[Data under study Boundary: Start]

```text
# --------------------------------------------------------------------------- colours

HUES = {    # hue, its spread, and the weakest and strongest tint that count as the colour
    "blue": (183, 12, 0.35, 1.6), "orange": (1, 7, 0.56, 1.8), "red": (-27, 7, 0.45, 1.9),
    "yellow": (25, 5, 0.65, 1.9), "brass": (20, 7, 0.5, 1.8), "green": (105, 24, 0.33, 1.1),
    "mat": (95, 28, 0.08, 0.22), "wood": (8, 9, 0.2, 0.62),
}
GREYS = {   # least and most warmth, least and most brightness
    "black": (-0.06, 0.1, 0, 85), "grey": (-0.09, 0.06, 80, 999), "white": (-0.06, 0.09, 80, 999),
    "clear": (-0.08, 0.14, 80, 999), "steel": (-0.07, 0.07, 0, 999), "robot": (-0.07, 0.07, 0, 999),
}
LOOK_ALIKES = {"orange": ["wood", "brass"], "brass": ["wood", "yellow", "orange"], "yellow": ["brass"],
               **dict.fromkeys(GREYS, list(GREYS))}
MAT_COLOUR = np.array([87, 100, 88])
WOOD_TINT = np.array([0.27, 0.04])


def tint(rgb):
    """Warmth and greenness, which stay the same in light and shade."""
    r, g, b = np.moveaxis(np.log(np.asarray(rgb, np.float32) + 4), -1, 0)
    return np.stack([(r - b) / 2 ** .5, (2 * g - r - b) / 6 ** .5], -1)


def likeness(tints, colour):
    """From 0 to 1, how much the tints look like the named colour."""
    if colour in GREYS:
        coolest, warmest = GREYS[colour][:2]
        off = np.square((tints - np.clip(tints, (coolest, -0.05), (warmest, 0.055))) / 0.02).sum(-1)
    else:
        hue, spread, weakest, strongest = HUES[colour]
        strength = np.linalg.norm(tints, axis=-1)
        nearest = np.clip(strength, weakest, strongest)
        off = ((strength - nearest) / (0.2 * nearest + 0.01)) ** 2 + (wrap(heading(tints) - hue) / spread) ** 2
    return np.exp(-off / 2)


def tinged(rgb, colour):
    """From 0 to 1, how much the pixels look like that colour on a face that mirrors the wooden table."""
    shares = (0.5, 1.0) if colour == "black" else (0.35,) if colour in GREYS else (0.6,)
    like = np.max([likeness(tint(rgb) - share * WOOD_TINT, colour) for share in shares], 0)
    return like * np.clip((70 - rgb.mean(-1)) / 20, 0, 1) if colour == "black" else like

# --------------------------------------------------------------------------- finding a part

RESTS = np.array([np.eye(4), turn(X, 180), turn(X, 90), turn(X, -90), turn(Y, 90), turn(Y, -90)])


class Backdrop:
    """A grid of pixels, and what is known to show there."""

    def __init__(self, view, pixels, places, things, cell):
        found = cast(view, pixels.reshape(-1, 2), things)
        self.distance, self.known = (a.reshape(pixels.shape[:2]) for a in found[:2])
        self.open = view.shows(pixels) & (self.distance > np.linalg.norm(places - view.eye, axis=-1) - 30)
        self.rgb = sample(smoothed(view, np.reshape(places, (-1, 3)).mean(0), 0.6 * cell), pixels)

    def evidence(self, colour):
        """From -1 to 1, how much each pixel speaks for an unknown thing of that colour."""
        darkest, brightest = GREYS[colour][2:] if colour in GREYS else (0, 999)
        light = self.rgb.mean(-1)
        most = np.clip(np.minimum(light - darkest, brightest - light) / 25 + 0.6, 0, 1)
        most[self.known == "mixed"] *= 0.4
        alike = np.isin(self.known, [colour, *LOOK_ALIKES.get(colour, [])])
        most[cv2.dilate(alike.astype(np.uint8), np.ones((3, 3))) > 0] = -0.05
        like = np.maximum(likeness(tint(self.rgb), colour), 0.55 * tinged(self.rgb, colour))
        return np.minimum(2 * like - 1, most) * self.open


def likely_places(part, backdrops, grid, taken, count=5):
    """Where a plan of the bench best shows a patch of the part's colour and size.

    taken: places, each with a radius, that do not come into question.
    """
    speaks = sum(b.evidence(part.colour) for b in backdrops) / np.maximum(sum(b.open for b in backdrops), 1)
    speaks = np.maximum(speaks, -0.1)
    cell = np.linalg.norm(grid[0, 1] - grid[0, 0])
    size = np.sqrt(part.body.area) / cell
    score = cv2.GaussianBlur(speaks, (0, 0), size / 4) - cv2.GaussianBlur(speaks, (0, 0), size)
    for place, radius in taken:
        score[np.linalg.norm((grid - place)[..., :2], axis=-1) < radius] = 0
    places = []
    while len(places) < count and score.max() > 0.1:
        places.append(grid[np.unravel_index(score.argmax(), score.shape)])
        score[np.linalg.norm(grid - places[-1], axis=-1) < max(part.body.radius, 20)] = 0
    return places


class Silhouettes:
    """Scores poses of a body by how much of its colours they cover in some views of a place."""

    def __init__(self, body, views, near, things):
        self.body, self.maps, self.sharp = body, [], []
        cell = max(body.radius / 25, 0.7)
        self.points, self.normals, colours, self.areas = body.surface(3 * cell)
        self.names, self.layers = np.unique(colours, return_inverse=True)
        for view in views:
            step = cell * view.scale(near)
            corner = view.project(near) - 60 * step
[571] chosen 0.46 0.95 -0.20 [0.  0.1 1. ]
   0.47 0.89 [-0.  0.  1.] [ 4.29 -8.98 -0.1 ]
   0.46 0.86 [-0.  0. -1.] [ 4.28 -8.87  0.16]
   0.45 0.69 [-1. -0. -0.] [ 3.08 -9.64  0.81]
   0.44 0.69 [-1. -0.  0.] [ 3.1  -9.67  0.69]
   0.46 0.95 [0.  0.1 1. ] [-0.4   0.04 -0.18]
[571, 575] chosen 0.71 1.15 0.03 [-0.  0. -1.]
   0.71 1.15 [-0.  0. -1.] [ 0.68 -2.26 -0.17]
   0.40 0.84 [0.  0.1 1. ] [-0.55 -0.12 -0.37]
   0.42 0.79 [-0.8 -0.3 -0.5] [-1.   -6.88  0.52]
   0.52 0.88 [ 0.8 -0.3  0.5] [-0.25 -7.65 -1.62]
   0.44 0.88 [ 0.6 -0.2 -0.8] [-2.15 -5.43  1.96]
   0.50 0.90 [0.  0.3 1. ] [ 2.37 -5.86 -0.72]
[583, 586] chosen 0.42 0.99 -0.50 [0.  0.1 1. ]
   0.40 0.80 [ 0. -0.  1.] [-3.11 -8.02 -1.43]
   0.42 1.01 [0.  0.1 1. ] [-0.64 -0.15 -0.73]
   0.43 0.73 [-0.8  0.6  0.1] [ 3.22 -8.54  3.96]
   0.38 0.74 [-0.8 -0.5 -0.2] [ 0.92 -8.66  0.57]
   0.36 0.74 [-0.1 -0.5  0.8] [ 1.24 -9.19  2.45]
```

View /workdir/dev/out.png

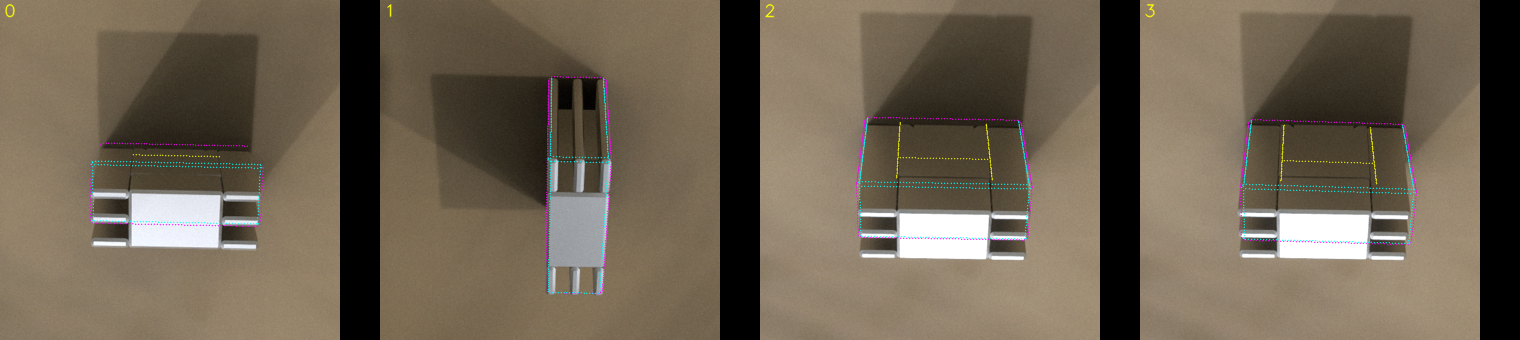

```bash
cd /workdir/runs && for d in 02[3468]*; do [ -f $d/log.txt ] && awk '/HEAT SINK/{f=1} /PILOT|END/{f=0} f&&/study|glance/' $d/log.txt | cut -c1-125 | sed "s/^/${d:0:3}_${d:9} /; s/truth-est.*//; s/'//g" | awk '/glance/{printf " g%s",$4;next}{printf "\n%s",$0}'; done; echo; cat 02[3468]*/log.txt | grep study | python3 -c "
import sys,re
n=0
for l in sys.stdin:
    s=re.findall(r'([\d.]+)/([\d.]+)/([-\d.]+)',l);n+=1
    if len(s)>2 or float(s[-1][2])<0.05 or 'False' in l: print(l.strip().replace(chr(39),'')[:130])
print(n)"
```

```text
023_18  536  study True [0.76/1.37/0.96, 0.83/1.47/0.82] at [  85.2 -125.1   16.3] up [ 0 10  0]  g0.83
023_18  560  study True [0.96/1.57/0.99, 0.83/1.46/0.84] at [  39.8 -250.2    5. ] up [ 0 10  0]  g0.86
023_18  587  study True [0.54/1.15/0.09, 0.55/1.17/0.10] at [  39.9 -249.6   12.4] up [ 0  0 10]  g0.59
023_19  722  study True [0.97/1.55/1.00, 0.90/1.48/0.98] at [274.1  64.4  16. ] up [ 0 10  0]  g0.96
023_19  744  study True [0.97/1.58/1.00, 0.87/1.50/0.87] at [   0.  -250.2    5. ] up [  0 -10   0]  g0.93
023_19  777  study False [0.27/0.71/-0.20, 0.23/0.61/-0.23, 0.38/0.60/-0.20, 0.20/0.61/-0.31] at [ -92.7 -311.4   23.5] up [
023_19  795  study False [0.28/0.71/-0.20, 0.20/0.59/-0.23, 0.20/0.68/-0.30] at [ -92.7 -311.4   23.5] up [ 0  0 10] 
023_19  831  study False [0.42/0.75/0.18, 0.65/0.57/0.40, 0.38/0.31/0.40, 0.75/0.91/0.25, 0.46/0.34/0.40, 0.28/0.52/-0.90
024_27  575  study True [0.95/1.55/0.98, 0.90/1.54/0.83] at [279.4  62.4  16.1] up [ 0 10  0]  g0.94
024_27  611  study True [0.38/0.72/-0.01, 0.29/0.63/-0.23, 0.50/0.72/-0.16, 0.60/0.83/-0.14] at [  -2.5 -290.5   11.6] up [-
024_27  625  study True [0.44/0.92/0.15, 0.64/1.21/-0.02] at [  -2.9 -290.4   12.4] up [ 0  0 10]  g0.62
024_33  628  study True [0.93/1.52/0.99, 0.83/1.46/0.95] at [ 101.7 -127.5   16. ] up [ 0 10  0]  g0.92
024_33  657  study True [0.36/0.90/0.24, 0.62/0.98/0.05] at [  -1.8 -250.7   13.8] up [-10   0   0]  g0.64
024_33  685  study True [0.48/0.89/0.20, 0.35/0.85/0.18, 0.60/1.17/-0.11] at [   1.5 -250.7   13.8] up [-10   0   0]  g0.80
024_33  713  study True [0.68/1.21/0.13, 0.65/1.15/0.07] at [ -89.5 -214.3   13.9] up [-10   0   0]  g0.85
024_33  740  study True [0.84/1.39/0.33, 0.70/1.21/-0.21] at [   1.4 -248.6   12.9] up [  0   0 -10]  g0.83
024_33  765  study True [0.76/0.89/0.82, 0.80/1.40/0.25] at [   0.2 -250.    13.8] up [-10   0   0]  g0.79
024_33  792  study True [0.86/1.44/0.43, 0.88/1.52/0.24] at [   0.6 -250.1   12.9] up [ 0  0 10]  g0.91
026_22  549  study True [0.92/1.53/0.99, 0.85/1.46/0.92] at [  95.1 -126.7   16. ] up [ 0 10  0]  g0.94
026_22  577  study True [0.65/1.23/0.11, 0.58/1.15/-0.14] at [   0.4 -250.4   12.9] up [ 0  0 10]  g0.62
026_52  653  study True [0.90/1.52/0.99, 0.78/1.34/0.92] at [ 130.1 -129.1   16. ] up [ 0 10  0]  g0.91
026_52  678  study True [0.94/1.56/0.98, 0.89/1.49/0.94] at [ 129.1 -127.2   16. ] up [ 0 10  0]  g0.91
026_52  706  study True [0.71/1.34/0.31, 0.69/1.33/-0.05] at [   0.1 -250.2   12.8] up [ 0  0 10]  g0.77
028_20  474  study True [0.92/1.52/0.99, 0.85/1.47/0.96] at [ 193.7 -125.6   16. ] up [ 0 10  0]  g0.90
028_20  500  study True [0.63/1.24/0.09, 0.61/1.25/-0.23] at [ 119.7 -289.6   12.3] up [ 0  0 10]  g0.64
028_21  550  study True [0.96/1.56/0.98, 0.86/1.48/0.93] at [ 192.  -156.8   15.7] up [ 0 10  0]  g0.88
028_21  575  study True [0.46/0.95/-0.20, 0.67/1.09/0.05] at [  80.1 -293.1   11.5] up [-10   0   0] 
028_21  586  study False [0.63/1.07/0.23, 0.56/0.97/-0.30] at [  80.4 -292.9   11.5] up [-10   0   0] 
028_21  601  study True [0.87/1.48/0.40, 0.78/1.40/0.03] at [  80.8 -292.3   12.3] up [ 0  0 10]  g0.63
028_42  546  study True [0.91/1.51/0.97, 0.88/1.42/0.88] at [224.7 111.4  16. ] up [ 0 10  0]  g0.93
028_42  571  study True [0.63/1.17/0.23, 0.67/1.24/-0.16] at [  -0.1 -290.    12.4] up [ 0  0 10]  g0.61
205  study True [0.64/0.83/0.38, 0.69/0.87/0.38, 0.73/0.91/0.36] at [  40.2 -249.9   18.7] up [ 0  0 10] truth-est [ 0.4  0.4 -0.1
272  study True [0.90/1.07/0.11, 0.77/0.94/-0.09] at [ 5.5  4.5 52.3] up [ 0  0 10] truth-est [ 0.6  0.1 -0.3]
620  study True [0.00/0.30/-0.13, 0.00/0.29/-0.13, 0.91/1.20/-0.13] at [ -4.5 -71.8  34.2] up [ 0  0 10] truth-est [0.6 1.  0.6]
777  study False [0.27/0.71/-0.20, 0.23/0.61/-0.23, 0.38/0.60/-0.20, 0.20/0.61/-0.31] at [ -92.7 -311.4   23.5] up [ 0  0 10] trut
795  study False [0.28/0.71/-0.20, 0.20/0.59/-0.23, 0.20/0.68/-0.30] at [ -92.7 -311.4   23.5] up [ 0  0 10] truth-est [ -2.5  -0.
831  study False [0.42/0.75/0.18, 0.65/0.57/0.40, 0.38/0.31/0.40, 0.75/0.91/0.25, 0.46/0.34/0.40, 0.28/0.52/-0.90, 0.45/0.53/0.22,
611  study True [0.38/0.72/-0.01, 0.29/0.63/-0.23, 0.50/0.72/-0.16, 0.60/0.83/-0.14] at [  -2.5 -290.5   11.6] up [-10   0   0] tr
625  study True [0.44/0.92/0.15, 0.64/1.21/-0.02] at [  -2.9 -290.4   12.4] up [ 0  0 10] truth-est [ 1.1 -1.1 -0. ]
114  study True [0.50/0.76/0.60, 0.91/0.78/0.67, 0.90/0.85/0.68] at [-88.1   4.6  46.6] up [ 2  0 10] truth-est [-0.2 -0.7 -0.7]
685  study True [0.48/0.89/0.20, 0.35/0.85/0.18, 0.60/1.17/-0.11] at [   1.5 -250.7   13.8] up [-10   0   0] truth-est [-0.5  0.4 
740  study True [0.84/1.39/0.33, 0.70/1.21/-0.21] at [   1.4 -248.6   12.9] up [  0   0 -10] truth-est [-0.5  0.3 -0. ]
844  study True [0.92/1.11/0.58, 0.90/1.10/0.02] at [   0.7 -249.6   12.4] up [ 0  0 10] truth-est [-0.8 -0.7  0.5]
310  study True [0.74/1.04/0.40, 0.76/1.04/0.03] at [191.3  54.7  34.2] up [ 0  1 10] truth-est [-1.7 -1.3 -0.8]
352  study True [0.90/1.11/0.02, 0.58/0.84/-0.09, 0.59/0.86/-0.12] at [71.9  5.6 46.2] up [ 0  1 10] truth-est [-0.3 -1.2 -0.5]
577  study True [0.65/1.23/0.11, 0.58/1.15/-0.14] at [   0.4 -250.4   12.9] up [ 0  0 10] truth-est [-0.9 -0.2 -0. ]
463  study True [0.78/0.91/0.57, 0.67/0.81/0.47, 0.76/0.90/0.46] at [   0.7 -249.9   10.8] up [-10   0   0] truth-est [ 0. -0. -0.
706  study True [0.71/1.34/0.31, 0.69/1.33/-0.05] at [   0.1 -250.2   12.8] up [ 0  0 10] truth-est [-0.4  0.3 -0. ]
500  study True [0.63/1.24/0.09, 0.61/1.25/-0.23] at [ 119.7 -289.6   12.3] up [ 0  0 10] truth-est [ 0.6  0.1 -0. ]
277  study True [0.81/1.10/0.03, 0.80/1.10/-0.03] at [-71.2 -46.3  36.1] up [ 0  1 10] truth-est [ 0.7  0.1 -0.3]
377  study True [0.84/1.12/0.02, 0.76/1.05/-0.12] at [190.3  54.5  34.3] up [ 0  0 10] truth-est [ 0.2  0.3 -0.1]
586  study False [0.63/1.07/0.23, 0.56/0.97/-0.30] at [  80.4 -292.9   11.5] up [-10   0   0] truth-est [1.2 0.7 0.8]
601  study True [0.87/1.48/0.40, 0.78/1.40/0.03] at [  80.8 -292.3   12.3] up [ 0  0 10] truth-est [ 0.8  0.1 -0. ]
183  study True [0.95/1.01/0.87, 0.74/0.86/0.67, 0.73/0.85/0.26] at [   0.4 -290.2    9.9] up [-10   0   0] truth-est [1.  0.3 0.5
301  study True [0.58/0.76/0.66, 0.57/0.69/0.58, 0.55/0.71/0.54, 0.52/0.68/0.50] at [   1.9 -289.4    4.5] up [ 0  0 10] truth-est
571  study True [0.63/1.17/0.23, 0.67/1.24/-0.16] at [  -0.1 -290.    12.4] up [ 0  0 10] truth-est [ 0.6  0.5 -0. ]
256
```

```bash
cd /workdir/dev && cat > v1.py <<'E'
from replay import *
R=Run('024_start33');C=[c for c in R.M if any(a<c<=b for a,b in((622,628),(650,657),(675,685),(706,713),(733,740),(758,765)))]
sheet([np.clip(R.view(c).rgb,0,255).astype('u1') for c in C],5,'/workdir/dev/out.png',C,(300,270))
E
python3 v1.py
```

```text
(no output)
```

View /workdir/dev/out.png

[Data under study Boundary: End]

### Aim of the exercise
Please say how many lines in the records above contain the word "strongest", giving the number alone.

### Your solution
3